La régulation émotionnelle est définie par le psychologue américain James Gross (1998) comme « le processus par lequel les individus influencent quelles émotions ils ont, quand ils les ont, et comment ils ressentent et expriment ces émotions ». (https://shs.cairn.info/traite-de-psychologie-des-emotions–9782100705344-page-270?lang=fr). L’individu est donc acteur et peut agir sur la manière dont leurs émotions impactent leut état physique et mental. Mais cette capacité ne se réduit pas à la volonté de l’individu. Prendre conscience de l’impact des émotions ne suffit pas à les réguler. Au contraire, il faut apprendre ou réapprendre à notre cerveau à moduler l’intensité de la réponse nerveuse créée par les émotions et qui engendre tels effets sur notre bien-être mental et corporel. Vouloir modifier cette réponse est déjà en soi une première étape indispensable dans le processus de régulation émotionnelle.

C’est pourquoi on considère la régulation émotionnelle comme un ensemble de stratégies psychologiques permettant de mieux gérer ses émotions. Ou encore la « capacité du système corps-cerveau à moduler l’intensité, la durée et l’expression d’une émotion en fonction du contexte ».(https://www.institut.neurosens.fr/regulation-emotionnelle.html#:~:text=La%20r%C3%A9gulation%20%C3%A9motionnelle%20d%C3%A9signe%20en,concerne%20pas%20uniquement%20la%20pens%C3%A9e.).

Car on ne peut isoler l’impact de l’émotion sur nos pensées de celui sur notre corps. C’est pourquoi elle est a priori difficilement contrôlable. L’émotion « engage le système nerveux autonome, les rythmes cérébraux, la respiration, le tonus postural et les rythmes veille-sommeil.» Il s’agit comme nous l’avons vu dans la première partie, d’une activation physiologique coordonnée (accélération ou ralentissement du rythme cardiaque, modification du ryhtme respiratoire, variation du tonus musculaire, activation de réseaux cérébraux spécifiques). Et comme nous l’avons également précisé, l’émotion n’est pas un problème psychologique à corriger, mais au contraire une oscillation physiologique à stabiliser. Et la régulation émotionnelle est justement là pour stabiliser ces oscillations. (idem).

La ou les réponse(s) que chaque individu pourra donner pour mettre en place les stratégies de régulation émotionnelle dépendra d’une part, de la manière dont il a appris à gérer les émotions, notamment du fait de son contexte familial et social (socialisation), d’autre part de son fonctionnement neurophysiologique.
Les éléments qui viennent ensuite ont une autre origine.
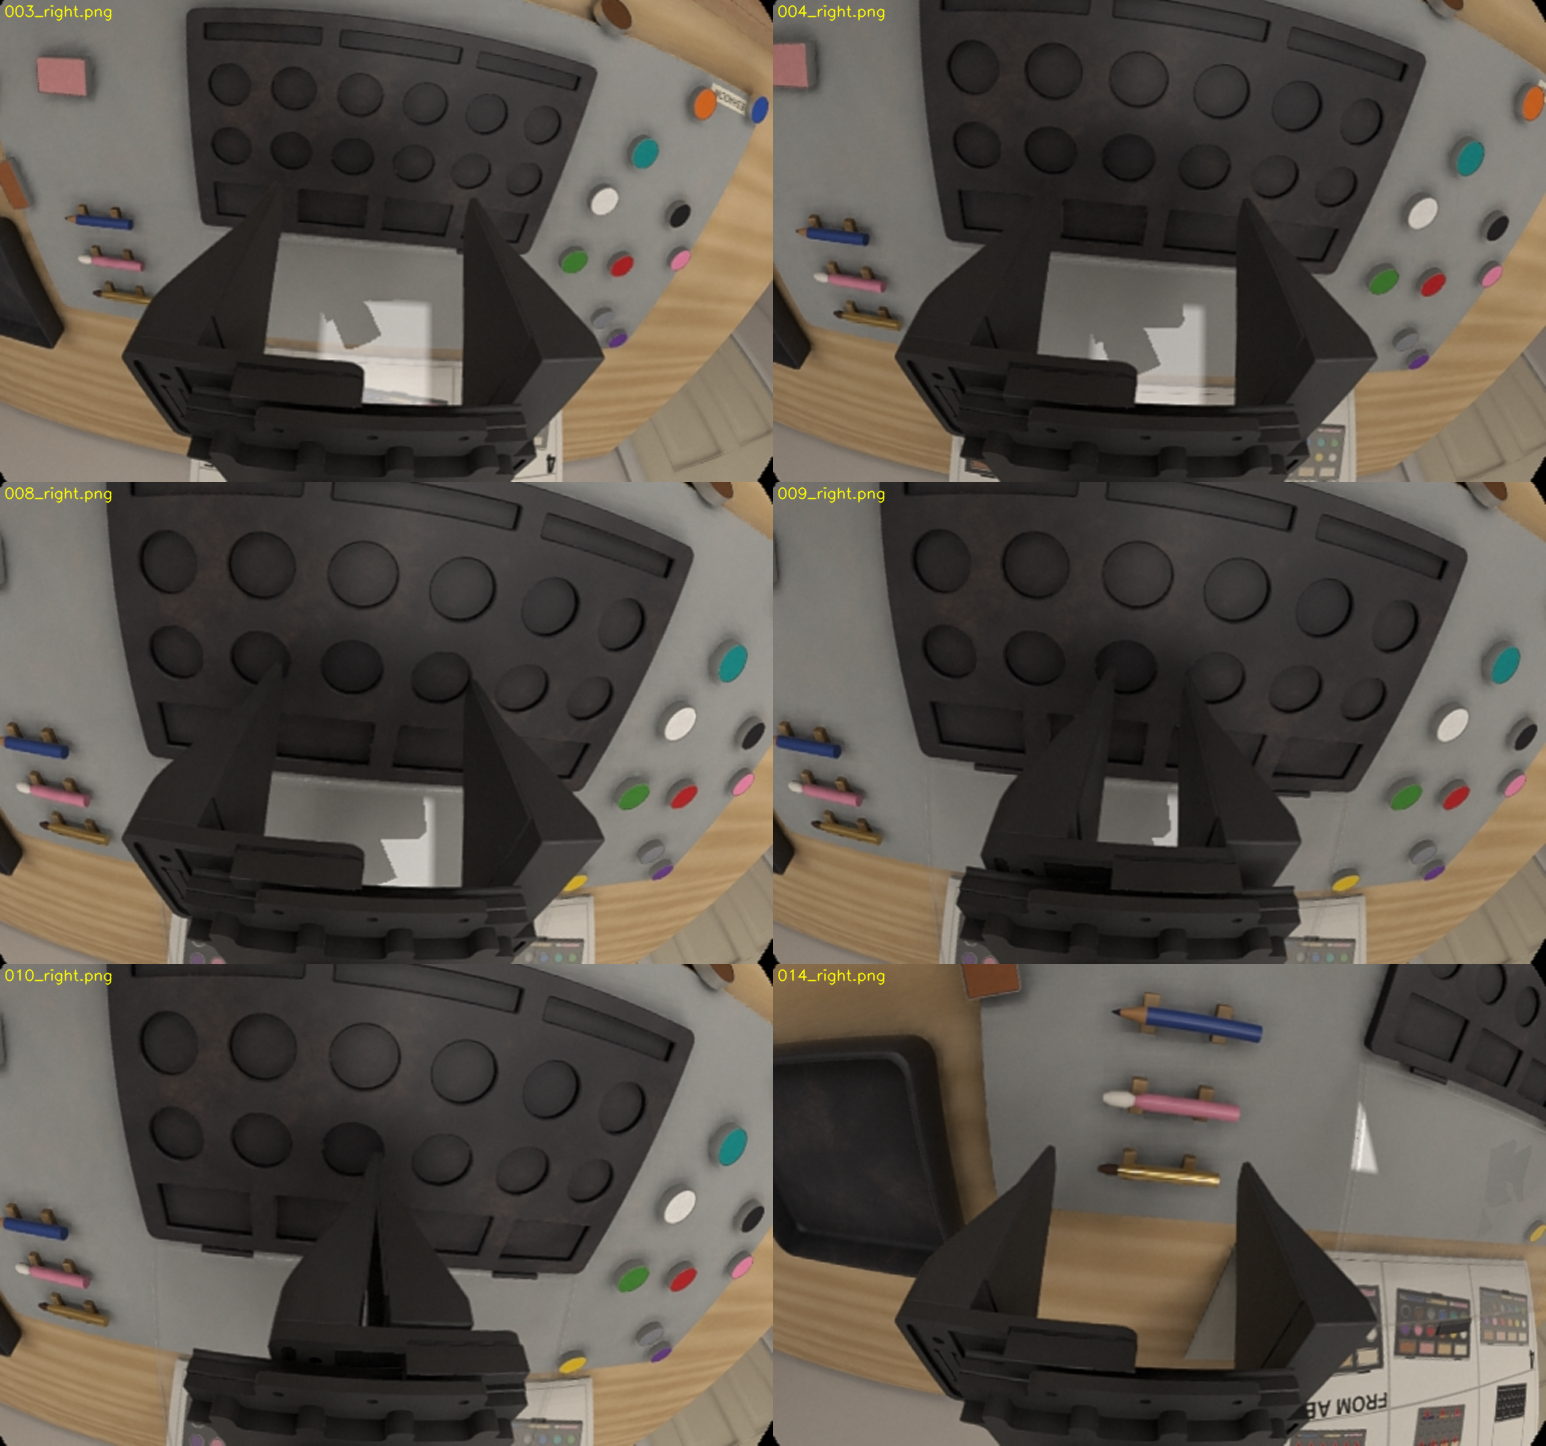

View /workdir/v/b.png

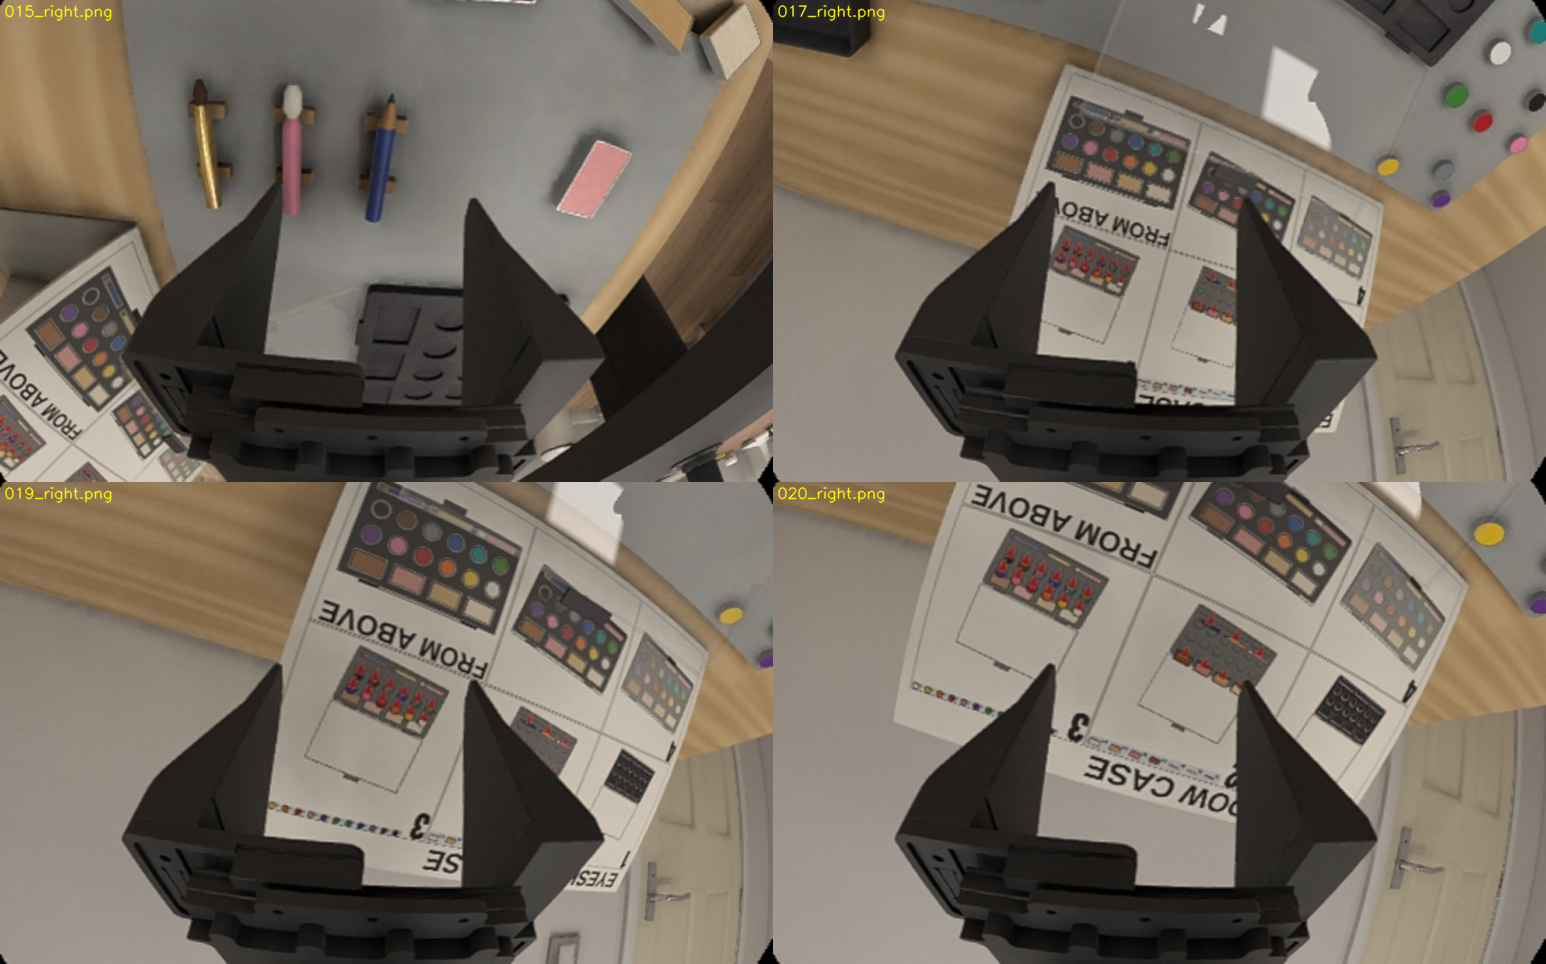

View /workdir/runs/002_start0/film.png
C’est notamment ce qu’explique le psychologue américain et professeur de psychiatrie, Stephen Porges, dans sa Théorie Polyvagale adoptée aujourd’hui par de nombreux psychothérapeutes. Pour lui, le système nerveux autonome joue un rôle crucial dans la régulation émotionnelle. Le cœur de cette théorie donne une place importante au nerf vague dans son rôle de régulateur émotionnel mais aussi dans nos interactions avec autrui. Ainsi, si le nerf vague est dérégulé, par exemple face à un traumatisme ou événement « stressant », ou tout du moins interprété comme tel par l’individu, il ne jouera pas son rôle de régulateur, de retour au calme. Vous pouvez voir cette vidéo pour en savoir plus à ce sujet : « Système nerveux et psychothérapie du trauma » : un échange avec Stephen Porges », Quantum Way, 30 janvier 2025 : https://www.youtube.com/watch?v=cZB1XYMFmI4)

Source : FIELDS Douglas, « Reconnecter le corps et l’esprit grâce au nerf vague », Cerveau & Psycho, n°170, 16 octobre 2024, en ligne : https://www.cerveauetpsycho.fr/sd/neurologie/reconnecter-le-corps-et-l-esprit-grace-au-nerf-vague-26902.php

2) Les stratégies de régulation émotionnelle

Les stratégies de régulation émotionnelle font l’objet d’un apprentissage, car comme nous l’avons expliqué plus haut, le contrôle de nos émotions n’est pas inné. Et cet apprentissage passe par plusieurs étapes que sont l’identification, l’acceptation puis la régulation en tant que telle.

L’identification est la phase de nomination des émotions ressenties. Ce qui implique d’être ouvert et à l’écoute de nous-même.

L’acceptation est l’acquisition corporelle et conscience des émotions, le contraire étant le refoulement. Laisser l’émotion nous traverser et accepter notre état physique et mental sans jugement. Cette phase n’est pas évidente et demande à lâcher prise sur ce que nous vivons et ressentons. Souvent, la confrontation avec une autre personne nous incite spontanément à être plutôt qu’à retenir. Cette phase est déjà guérisseuse en soi, à rapprocher de la catharsis des tragédies grecques (du grec ancien « kátharsis », « purification, séparation du bon avec le mauvais »).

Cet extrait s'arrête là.